Posted 11 December 2019 - 18:21
Well I fell a bit better today as I've just had news that one of my little ones who began her Grade 1 work this September got 97% today! I'm absolutely delighted for her! I know I'm a good teacher but sometimes someone throws a curveball out there! Just waiting to tell this delightful pupil the fantastic news now - can't wait til she can take my call!
Posted 12 December 2019 - 17:57
Posted 13 December 2019 - 08:23
That is good news Boogaloo!
Wow they clearly had some nerve.
Posted 13 December 2019 - 09:49
Sounds awful... but at least they didn't put on a show of their best behaviour for the trial lesson, you took them on and then a couple of weeks in they started being horrendous!
Posted 16 December 2019 - 09:13
When I used to work from home, I had one family who came with the entire family every week, got out a picnic in my spare room and charged up and downstairs to the loo. Every single week for a year. Thank goodness I now work from a studio and don’t have to put up with this!
I've found that most home insurance cover has limits on the number of people you can have in the house at a time for business purposes.
I think mine is either 2 or 3, and they are expected to be under supervision while there.
Worth knowing if ever anyone feels obliged to accept whatever gaggle of people turn up at your door for little Johnnie's piano lesson. This is a legitimate reason.
Posted 18 December 2019 - 09:41
How awful for you.

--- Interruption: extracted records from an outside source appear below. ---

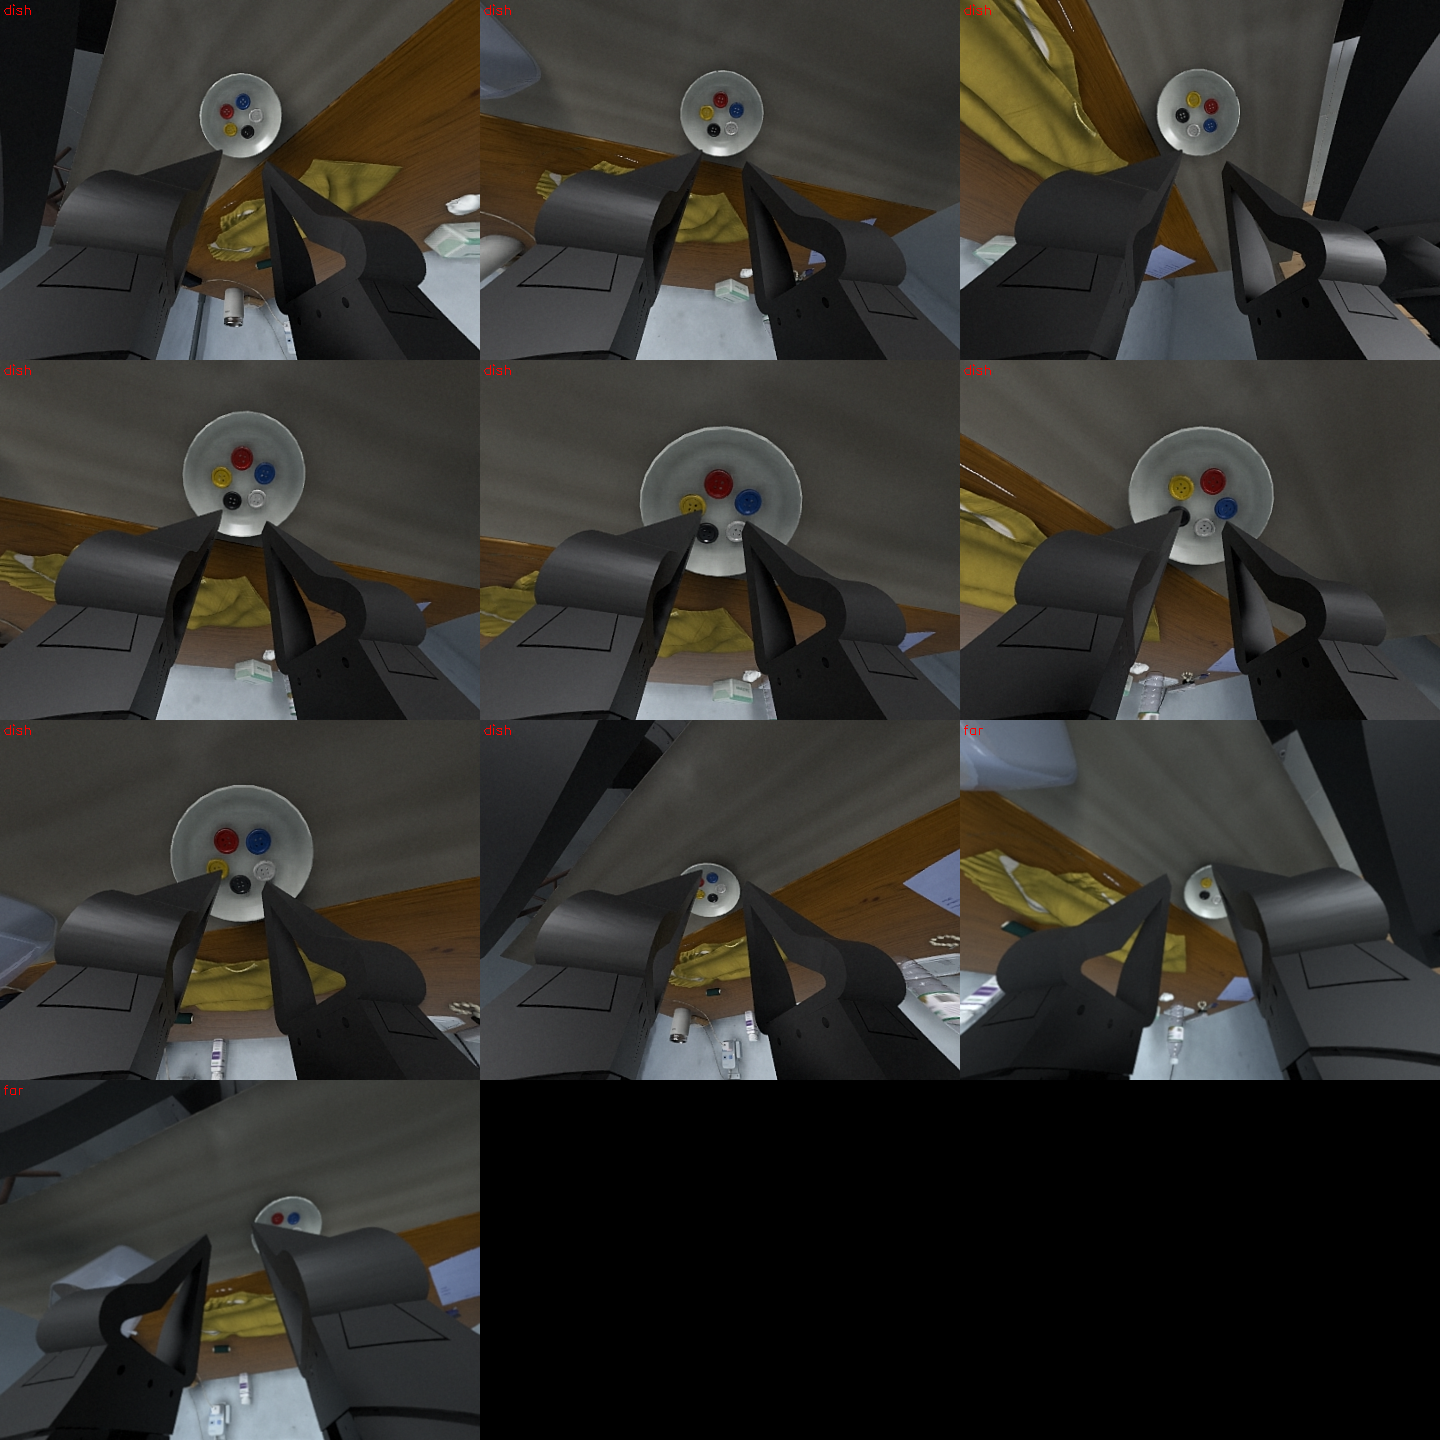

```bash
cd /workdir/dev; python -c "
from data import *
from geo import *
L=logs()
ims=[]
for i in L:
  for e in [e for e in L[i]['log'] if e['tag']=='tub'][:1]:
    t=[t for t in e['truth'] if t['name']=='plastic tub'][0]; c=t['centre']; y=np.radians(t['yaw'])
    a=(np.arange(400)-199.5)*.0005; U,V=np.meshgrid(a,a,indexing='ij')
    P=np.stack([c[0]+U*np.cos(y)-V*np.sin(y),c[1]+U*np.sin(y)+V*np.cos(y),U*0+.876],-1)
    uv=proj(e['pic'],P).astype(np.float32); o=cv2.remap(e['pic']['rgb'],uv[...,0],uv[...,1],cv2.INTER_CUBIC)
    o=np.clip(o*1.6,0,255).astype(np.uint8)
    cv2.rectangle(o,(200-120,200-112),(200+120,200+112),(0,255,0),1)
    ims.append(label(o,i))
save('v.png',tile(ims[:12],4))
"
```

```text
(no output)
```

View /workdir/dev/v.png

I wrote about a similar experience in another thread. I was hugely shaken by my own experience and it took me a while to recover. However, I have been teaching almost 14 years and had only one nightmare trial lesson. Take comfort that the majority of people are kind and at least with this family you worked out their potential very quickly. Thank goodness that you weren’t stuck with that family in the long term!